Calasso was a person of very broad learning. Besides the major western European languages, he had a mastery of Greek and Latin, learned Sanskrit, and appeared to have acquired at least some biblical Hebrew. He sometimes gets a Hebrew term with its nuances exactly right, but he also makes quite a few mistakes. He draws on a multiplicity of translations in different languages, but the one he chiefly favors is the Latin version, the Vulgate, and that can lead him astray. The still, small voice of the divine heard by Elijah, aptly rendered with those words in the King James version, becomes, in the wake of the Vulgate, the more fanciful “sound of a light breeze.”

More misleadingly, again following the Vulgate, Abigail, who will become David’s wife, is said to be “shrewd and extremely cautious,” whereas what the Hebrew actually says is that she “has a good mind,” tovat sekhel, and “lovely looks,” yefat to’ar. The mistake makes a difference in what we see happening in the story. Abigail’s beauty, disappearing in “shrewd,” plays a role in the attraction she exerts for David, and far from being “extremely cautious,” she is quite bold in the initiative she takes to head off David’s men bent on vengeance against her disagreeable husband and who conceivably might have killed her.

Calasso’s great virtue as a writer is his willingness to go with the impulses of his own interests and preoccupations, even when they might seem rather remote from the subject at hand. Sometimes when he does this here, the effect can be annoying. It is hard to see, for example, why a lengthy, and in some respects obscure, chapter on Freud’s Moses and monotheism advances his project of retelling the Bible. But this is the defect of what I think can justly be called a virtue. Calasso throughout his career had a passionate interest in myth, and his version of the biblical story is enhanced by its frequent forays into ancient Near Eastern mythology as well as into its Indian analogues.

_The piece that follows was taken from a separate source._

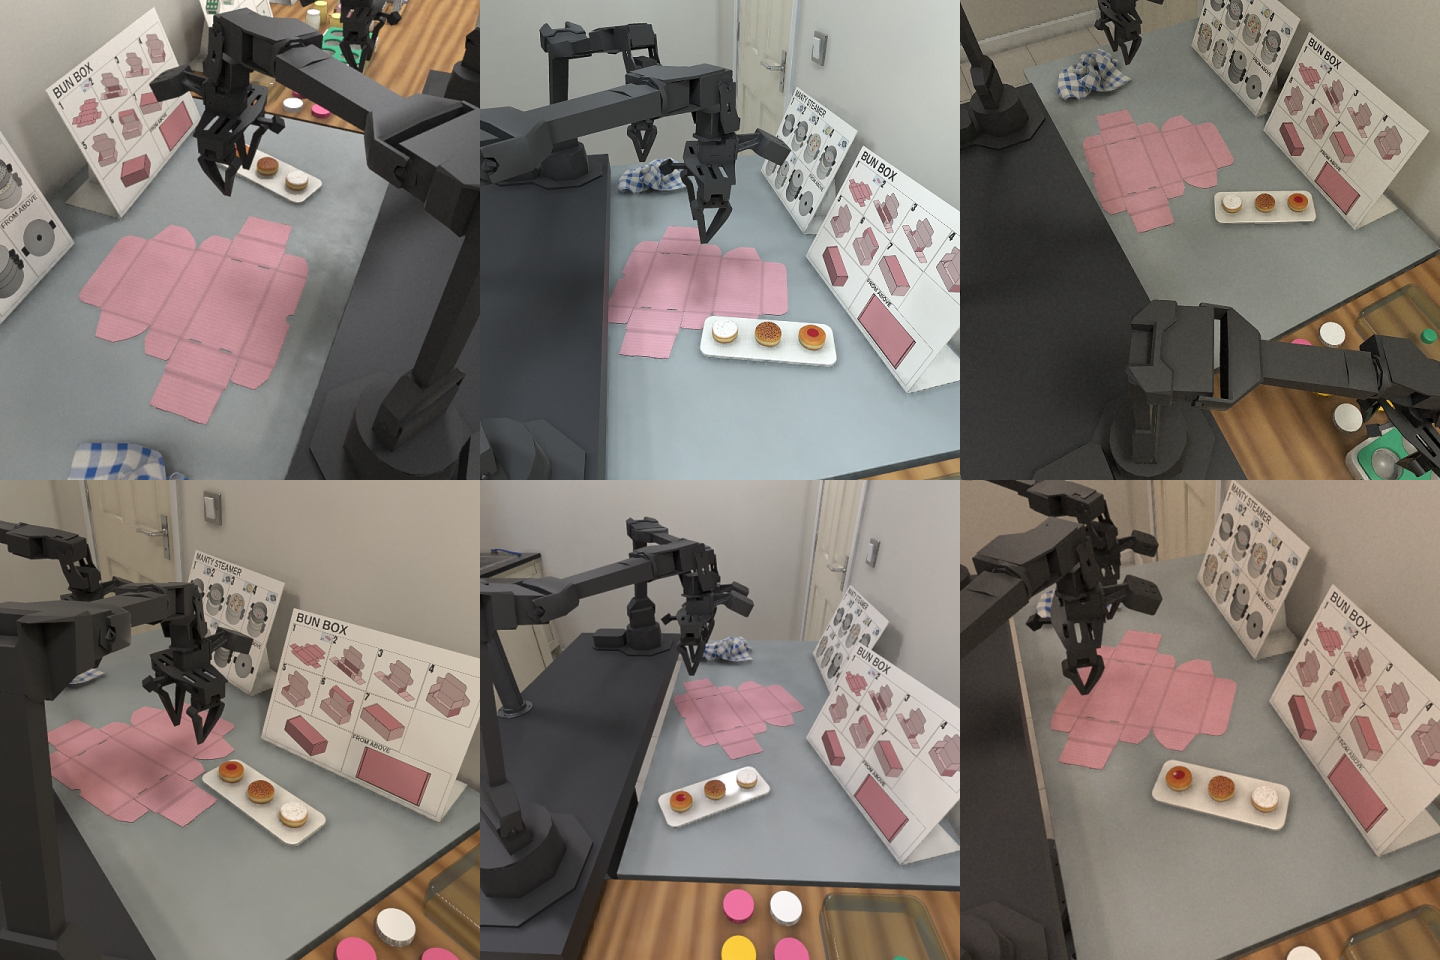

He is also drawn to the bizarre, which explains why he devotes a chapter not to Isaiah or Jeremiah but to Ezekiel, surely the weirdest of all the biblical prophets. And his modern references definitely impart an allure to his narrative. Why not pick up a diary entry by Kafka as a clue to something going on in the Bible, or why not invite us to see the fearfully diffident Saul by way of Harpo Marx?

The Book of All Books, in sum, is a very mixed and eccentric production but hardly an authoritative account of the Hebrew Bible. In some ways it is misleading, in others exasperating, but it is also beguiling, and there are points at which it actually throws fresh light on the biblical story.